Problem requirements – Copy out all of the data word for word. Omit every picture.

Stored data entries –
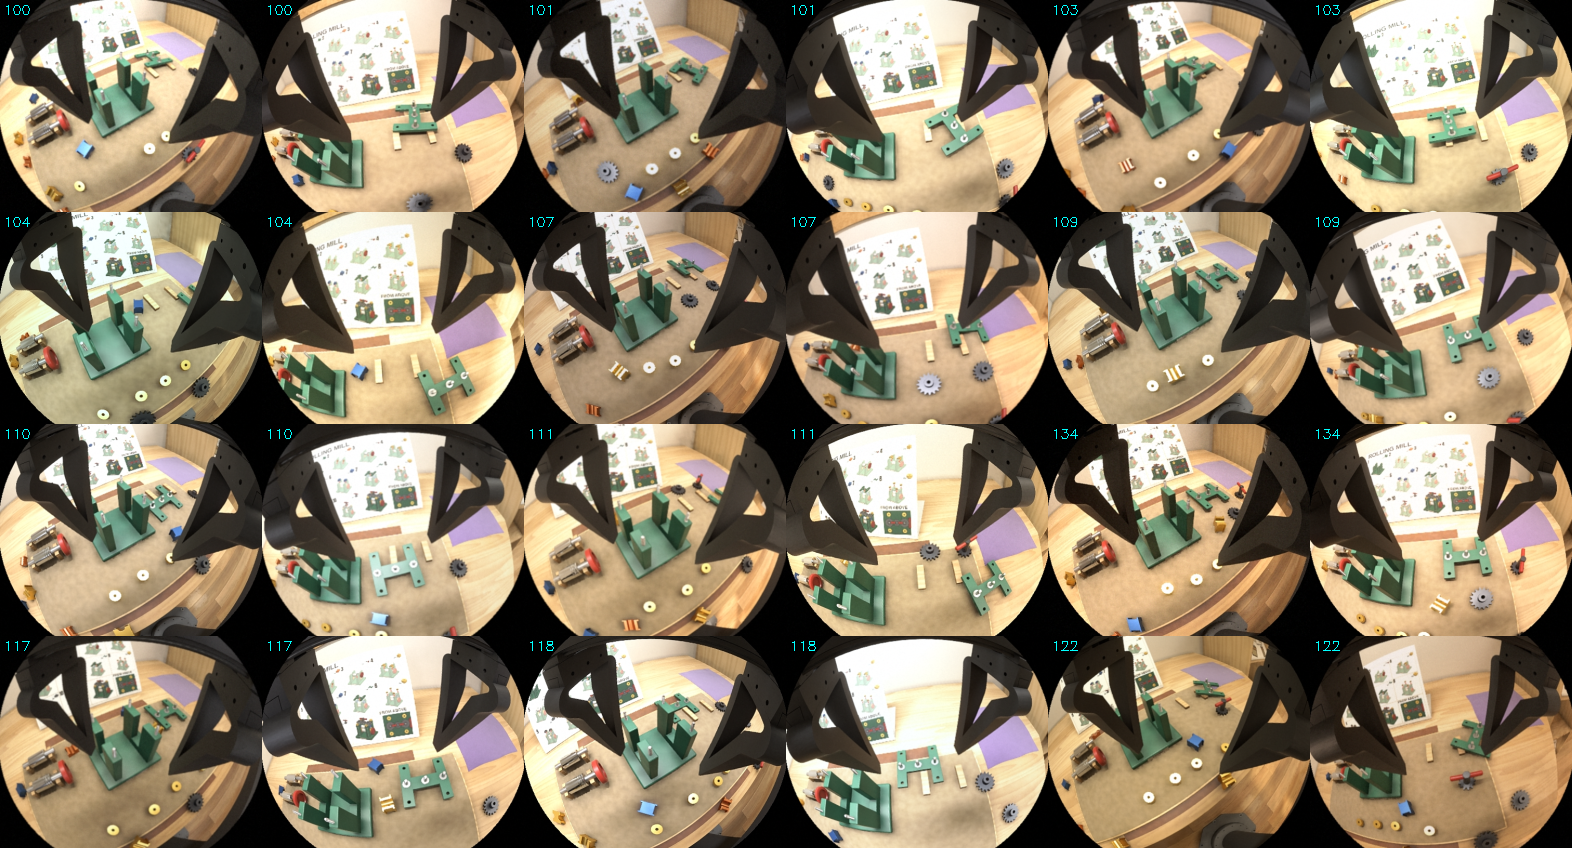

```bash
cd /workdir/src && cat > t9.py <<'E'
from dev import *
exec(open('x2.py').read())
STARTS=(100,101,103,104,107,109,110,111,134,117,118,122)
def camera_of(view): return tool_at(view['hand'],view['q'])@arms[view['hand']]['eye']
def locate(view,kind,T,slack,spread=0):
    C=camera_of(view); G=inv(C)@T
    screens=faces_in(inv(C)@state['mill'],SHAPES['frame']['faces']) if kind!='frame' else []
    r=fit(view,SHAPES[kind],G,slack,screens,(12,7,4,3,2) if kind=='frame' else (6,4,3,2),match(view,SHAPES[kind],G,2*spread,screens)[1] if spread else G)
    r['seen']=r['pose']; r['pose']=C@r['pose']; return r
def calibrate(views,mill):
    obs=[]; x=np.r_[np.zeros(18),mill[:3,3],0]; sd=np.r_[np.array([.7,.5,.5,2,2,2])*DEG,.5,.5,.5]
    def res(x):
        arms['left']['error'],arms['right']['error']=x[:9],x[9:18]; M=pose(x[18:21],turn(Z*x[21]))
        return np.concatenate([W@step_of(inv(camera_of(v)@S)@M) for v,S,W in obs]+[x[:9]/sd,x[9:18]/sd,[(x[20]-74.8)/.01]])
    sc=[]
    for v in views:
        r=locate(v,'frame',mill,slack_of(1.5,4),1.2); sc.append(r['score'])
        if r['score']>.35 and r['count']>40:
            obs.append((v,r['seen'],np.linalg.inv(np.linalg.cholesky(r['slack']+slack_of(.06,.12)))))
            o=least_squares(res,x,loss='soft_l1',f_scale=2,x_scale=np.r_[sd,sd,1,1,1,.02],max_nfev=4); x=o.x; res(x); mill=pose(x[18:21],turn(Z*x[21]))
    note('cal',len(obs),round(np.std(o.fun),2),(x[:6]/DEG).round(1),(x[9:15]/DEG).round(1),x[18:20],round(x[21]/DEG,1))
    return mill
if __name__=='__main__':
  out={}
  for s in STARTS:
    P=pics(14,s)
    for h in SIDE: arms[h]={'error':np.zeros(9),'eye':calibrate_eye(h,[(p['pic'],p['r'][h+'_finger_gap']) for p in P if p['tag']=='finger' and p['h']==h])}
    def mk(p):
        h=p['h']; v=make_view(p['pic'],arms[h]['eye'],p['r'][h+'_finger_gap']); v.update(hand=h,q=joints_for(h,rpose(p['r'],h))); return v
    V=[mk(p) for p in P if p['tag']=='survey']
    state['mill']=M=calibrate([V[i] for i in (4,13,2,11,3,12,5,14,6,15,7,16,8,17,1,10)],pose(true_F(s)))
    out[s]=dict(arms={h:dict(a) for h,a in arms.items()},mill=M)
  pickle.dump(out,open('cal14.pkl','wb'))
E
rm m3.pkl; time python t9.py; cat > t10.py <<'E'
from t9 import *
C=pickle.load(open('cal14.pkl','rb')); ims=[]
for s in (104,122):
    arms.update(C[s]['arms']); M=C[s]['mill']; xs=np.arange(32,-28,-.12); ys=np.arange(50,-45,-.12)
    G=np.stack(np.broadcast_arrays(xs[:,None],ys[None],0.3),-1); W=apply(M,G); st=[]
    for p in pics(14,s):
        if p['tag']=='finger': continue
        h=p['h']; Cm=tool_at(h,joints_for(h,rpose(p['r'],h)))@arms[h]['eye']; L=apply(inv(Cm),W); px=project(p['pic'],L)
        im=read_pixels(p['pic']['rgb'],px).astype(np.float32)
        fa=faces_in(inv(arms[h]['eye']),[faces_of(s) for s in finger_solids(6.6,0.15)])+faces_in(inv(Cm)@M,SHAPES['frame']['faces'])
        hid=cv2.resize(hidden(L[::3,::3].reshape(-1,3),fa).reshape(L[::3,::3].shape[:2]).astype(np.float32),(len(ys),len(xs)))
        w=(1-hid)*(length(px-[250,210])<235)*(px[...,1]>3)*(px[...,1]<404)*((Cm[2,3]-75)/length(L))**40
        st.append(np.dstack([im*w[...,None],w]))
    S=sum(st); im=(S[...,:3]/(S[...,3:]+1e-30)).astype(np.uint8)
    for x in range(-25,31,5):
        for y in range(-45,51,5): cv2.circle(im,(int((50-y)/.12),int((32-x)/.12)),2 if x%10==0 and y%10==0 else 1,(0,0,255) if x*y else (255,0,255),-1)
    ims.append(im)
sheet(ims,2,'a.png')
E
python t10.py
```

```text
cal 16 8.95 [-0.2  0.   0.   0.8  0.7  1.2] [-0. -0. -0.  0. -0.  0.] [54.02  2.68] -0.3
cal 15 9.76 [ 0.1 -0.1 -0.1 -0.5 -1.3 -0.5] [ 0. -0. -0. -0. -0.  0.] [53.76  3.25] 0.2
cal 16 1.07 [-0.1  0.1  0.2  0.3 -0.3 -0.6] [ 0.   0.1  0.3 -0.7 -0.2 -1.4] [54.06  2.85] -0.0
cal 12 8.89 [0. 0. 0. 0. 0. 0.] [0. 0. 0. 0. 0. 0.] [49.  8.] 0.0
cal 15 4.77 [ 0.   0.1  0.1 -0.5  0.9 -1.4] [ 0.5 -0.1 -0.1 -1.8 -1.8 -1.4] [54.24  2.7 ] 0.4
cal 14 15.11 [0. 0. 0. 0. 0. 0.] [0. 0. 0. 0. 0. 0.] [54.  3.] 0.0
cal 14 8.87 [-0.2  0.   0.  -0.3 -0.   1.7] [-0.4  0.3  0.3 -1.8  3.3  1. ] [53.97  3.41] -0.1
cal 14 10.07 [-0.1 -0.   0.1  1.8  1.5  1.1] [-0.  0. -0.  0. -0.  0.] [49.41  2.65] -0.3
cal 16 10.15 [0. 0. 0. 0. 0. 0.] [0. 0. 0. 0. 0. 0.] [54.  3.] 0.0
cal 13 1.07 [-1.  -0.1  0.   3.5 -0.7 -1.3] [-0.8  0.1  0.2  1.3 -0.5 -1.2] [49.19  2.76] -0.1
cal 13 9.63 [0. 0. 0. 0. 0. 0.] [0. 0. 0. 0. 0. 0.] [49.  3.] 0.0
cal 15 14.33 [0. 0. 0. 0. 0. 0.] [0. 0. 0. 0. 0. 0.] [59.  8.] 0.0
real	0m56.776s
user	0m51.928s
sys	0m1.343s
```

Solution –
```bash
cd /workdir/src && cat > t9.py <<'E'
from dev import *
exec(open('x2.py').read())
STARTS=(100,101,103,104,107,109,110,111,134,117,118,122)
def camera_of(view): return tool_at(view['hand'],view['q'])@arms[view['hand']]['eye']
def locate(view,kind,T,slack,spread=0):
    C=camera_of(view); G=inv(C)@T
    screens=faces_in(inv(C)@state['mill'],SHAPES['frame']['faces']) if kind!='frame' else []
    r=fit(view,SHAPES[kind],G,slack,screens,(12,7,4,3,2) if kind=='frame' else (6,4,3,2),match(view,SHAPES[kind],G,2*spread,screens)[1] if spread else G)
    r['seen']=r['pose']; r['pose']=C@r['pose']; return r
def calibrate(views,mill):
    obs=[]; x=np.r_[np.zeros(18),mill[:3,3],0]; sd=np.r_[np.array([.7,.5,.5,2,2,2])*DEG,.5,.5,.5]
    def res(x):
        arms['left']['error'],arms['right']['error']=x[:9],x[9:18]; M=pose(x[18:21],turn(Z*x[21]))
        return np.concatenate([W@step_of(inv(camera_of(v)@S)@M) for v,S,W in obs]+[x[:9]/sd,x[9:18]/sd,[(x[20]-74.8)/.01]])
    sc=[]
    for v in views:
        r=locate(v,'frame',mill,slack_of(1.5,4),1.2); sc.append(r['score'])
        if r['score']>.35 and r['count']>40:
            obs.append((v,r['seen'],np.linalg.inv(np.linalg.cholesky(r['slack']+slack_of(.06,.12)))))
            o=least_squares(res,x,loss='soft_l1',f_scale=2,x_scale=np.r_[sd,sd,1,1,1,.02],max_nfev=4); x=o.x; res(x); mill=pose(x[18:21],turn(Z*x[21]))
    note('cal',len(obs),round(np.std(o.fun),2),(x[:6]/DEG).round(1),(x[9:15]/DEG).round(1),x[18:20],round(x[21]/DEG,1))
    return mill
if __name__=='__main__':
  out={}
  for s in STARTS:
    P=pics(14,s)
    for h in SIDE: arms[h]={'error':np.zeros(9),'eye':calibrate_eye(h,[(p['pic'],p['r'][h+'_finger_gap']) for p in P if p['tag']=='finger' and p['h']==h])}
    def mk(p):
        h=p['h']; v=make_view(p['pic'],arms[h]['eye'],p['r'][h+'_finger_gap']); v.update(hand=h,q=joints_for(h,rpose(p['r'],h))); return v
    V=[mk(p) for p in P if p['tag']=='survey']
    state['mill']=M=calibrate([V[i] for i in (4,13,2,11,3,12,5,14,6,15,7,16,8,17,1,10)],pose(true_F(s)))
    out[s]=dict(arms={h:dict(a) for h,a in arms.items()},mill=M)
  pickle.dump(out,open('cal14.pkl','wb'))
E
rm m3.pkl; time python t9.py; cat > t10.py <<'E'
from t9 import *
C=pickle.load(open('cal14.pkl','rb')); ims=[]
for s in (104,122):
    arms.update(C[s]['arms']); M=C[s]['mill']; xs=np.arange(32,-28,-.12); ys=np.arange(50,-45,-.12)
    G=np.stack(np.broadcast_arrays(xs[:,None],ys[None],0.3),-1); W=apply(M,G); st=[]
    for p in pics(14,s):
        if p['tag']=='finger': continue
        h=p['h']; Cm=tool_at(h,joints_for(h,rpose(p['r'],h)))@arms[h]['eye']; L=apply(inv(Cm),W); px=project(p['pic'],L)
        im=read_pixels(p['pic']['rgb'],px).astype(np.float32)
        fa=faces_in(inv(arms[h]['eye']),[faces_of(s) for s in finger_solids(6.6,0.15)])+faces_in(inv(Cm)@M,SHAPES['frame']['faces'])
        hid=cv2.resize(hidden(L[::3,::3].reshape(-1,3),fa).reshape(L[::3,::3].shape[:2]).astype(np.float32),(len(ys),len(xs)))
        w=(1-hid)*(length(px-[250,210])<235)*(px[...,1]>3)*(px[...,1]<404)*((Cm[2,3]-75)/length(L))**40
        st.append(np.dstack([im*w[...,None],w]))
    S=sum(st); im=(S[...,:3]/(S[...,3:]+1e-30)).astype(np.uint8)
    for x in range(-25,31,5):
        for y in range(-45,51,5): cv2.circle(im,(int((50-y)/.12),int((32-x)/.12)),2 if x%10==0 and y%10==0 else 1,(0,0,255) if x*y else (255,0,255),-1)
    ims.append(im)
sheet(ims,2,'a.png')
E
python t10.py
```

```text
cal 16 8.95 [-0.2  0.   0.   0.8  0.7  1.2] [-0. -0. -0.  0. -0.  0.] [54.02  2.68] -0.3
cal 15 9.76 [ 0.1 -0.1 -0.1 -0.5 -1.3 -0.5] [ 0. -0. -0. -0. -0.  0.] [53.76  3.25] 0.2
cal 16 1.07 [-0.1  0.1  0.2  0.3 -0.3 -0.6] [ 0.   0.1  0.3 -0.7 -0.2 -1.4] [54.06  2.85] -0.0
cal 12 8.89 [0. 0. 0. 0. 0. 0.] [0. 0. 0. 0. 0. 0.] [49.  8.] 0.0
cal 15 4.77 [ 0.   0.1  0.1 -0.5  0.9 -1.4] [ 0.5 -0.1 -0.1 -1.8 -1.8 -1.4] [54.24  2.7 ] 0.4
cal 14 15.11 [0. 0. 0. 0. 0. 0.] [0. 0. 0. 0. 0. 0.] [54.  3.] 0.0
cal 14 8.87 [-0.2  0.   0.  -0.3 -0.   1.7] [-0.4  0.3  0.3 -1.8  3.3  1. ] [53.97  3.41] -0.1
cal 14 10.07 [-0.1 -0.   0.1  1.8  1.5  1.1] [-0.  0. -0.  0. -0.  0.] [49.41  2.65] -0.3
cal 16 10.15 [0. 0. 0. 0. 0. 0.] [0. 0. 0. 0. 0. 0.] [54.  3.] 0.0
cal 13 1.07 [-1.  -0.1  0.   3.5 -0.7 -1.3] [-0.8  0.1  0.2  1.3 -0.5 -1.2] [49.19  2.76] -0.1
cal 13 9.63 [0. 0. 0. 0. 0. 0.] [0. 0. 0. 0. 0. 0.] [49.  3.] 0.0
cal 15 14.33 [0. 0. 0. 0. 0. 0.] [0. 0. 0. 0. 0. 0.] [59.  8.] 0.0
real	0m56.776s
user	0m51.928s
sys	0m1.343s
```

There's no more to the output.